太平洋のまんなかで

南の島ハワイの、のほほんな日々

ふたつの世界

2023-05-15 07:36:27 | 絵とか、いろいろ
作品を置いているギャラリーのうちの一つで、6月にショーがある。
今年のテーマは「小品」。144スクエア(だいたい15センチ四方)以内におさまる作品でなければならない。
インディアナに行った時に買ってきた、変わった形のキャンバスがいくつかあったので、それを使った。

Nene

Ko'olau

写真だとそうは見えないけど、山のほうがいくぶんサイズが大きい。
Neneは全部染めたティッシュペーパーだが、Ko'olauは、染めたばかりの紙の染料を吸わせる紙(新聞紙と同じ紙)で作ってある。
ビショビショの染めたばかりのティッシュペーパーを、紙に挟んで乾かすと、挟んだ紙のほうにも色が残る。
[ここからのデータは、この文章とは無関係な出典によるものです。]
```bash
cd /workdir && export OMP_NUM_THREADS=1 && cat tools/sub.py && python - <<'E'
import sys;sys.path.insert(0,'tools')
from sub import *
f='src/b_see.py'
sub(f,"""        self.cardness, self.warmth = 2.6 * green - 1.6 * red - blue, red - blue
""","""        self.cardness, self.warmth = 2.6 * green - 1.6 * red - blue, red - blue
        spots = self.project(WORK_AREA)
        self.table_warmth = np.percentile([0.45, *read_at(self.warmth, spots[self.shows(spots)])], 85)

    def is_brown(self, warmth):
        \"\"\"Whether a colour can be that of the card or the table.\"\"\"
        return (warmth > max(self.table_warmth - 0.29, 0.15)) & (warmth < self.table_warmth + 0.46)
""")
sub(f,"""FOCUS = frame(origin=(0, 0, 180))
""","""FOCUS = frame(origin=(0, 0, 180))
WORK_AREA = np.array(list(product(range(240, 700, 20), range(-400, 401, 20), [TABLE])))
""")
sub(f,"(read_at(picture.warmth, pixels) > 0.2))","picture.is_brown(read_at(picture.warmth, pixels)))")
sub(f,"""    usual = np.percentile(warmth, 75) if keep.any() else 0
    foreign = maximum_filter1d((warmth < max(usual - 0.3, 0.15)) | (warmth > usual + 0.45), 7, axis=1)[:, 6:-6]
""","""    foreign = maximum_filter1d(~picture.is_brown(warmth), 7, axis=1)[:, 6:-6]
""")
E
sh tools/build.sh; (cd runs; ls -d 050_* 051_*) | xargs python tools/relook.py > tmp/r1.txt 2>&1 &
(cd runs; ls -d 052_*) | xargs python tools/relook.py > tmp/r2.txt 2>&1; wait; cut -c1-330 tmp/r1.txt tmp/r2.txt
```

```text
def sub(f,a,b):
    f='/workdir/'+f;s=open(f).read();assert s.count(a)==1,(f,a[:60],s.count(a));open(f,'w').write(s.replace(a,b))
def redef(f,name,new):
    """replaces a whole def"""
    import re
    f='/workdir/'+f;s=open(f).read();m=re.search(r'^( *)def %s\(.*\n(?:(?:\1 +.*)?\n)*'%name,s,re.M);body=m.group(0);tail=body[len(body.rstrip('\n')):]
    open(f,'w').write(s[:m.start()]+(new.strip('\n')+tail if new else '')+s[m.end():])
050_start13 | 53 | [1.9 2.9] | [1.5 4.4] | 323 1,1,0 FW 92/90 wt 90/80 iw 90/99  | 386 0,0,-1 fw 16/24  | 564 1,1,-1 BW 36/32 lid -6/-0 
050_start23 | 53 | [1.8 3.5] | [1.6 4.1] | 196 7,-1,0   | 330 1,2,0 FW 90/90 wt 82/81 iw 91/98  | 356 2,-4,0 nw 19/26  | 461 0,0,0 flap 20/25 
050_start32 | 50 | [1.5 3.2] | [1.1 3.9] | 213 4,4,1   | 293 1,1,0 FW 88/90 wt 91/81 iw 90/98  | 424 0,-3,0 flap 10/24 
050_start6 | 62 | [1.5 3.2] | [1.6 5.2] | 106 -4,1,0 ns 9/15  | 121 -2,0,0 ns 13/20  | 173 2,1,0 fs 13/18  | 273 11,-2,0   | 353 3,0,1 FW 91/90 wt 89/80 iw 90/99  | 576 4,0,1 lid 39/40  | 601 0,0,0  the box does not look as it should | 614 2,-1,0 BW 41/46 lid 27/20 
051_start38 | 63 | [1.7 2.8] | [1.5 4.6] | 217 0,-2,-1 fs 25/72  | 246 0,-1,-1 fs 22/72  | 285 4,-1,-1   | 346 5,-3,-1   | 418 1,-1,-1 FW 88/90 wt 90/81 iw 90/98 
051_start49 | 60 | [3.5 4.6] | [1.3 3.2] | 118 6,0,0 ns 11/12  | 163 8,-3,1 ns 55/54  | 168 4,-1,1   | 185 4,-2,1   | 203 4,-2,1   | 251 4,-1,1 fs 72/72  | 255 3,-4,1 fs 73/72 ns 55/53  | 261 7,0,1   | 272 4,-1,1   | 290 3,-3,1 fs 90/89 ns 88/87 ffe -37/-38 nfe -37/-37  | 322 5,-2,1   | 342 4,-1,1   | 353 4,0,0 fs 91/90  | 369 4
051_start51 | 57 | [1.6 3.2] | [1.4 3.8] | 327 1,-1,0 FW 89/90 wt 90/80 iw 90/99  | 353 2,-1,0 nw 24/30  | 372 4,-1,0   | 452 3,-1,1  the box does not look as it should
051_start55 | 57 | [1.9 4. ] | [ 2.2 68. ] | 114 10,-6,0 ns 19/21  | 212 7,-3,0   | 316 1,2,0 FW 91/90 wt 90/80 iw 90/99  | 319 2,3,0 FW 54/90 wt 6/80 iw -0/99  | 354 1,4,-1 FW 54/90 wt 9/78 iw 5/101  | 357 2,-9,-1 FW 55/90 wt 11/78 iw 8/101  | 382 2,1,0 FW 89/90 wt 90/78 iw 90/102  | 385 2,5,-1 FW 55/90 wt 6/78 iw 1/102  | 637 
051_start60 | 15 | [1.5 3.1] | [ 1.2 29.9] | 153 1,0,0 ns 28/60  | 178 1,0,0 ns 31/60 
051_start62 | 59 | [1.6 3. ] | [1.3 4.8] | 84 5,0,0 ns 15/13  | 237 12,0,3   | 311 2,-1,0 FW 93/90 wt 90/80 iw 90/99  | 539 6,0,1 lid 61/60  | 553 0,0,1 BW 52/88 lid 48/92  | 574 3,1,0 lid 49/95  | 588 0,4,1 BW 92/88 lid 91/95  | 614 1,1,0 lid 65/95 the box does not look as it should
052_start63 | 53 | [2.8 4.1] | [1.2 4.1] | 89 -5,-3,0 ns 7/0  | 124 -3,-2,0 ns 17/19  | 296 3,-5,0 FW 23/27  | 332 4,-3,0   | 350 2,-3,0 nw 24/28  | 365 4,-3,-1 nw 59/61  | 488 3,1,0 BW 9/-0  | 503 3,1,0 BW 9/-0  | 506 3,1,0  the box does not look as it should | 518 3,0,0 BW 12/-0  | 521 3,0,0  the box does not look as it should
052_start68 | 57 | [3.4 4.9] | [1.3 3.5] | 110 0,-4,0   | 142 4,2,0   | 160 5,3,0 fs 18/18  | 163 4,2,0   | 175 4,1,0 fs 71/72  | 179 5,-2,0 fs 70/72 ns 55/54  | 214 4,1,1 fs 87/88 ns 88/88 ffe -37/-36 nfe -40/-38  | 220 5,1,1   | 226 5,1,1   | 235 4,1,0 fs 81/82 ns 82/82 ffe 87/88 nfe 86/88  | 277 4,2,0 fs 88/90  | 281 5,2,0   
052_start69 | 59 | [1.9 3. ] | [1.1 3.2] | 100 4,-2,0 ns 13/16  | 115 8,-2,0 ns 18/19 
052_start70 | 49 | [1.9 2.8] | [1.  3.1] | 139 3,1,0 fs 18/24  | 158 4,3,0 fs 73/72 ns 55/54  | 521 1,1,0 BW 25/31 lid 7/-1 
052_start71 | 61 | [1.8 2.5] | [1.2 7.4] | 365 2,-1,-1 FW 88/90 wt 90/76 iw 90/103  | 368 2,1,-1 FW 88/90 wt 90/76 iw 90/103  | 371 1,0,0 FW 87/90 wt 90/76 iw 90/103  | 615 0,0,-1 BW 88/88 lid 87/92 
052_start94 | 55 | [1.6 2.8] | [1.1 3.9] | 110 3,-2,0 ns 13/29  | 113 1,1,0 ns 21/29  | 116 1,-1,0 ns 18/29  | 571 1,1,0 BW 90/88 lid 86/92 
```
それも作品に使えるのだ。


これらの作品が出来上がった頃、ティッシュペーパーを染めるワークショップがあった。

いつもなら、どこか場所を借りて25人ぐらいの大所帯で染めるのだけれど、今年はペギーの自宅で、6人に限定してやることになった。
マノアにある、ペギーの自宅のガレージに集まったのは、セリース、ベネデット、カット、シルビア、ペギー、そして私。
小人数でやると、個人的に欲しい色を多めに染めたり、いろんな実験ができたりと自由度が高くて良いことばかり。
持ち寄りの食べ物でランチ。
私は定番の稲荷寿司。ケールと海老のサラダや、アボカドトースト、ミートボールとパスタ、一口サイズの可愛いケーキ。
おしゃべりに花が咲き、とっても楽しかった。

私は仕事があるので、アートの仲間たちとは殆ど会う機会がない。
にもかかわらず、ちゃんと声をかけてくれるペギーに感謝でいっぱいだ。
ワークショップの誘いのメールに、

『その日が仕事じゃないといいんだけど。あなたが来てくれるのと、そうでないのとでは全然違うから』

と書いてあり、胸が熱くなった。
幸いその日は休みの日だったけど、そうでなくたって、そんなことを言われたら万障繰り合わせて参加するとも。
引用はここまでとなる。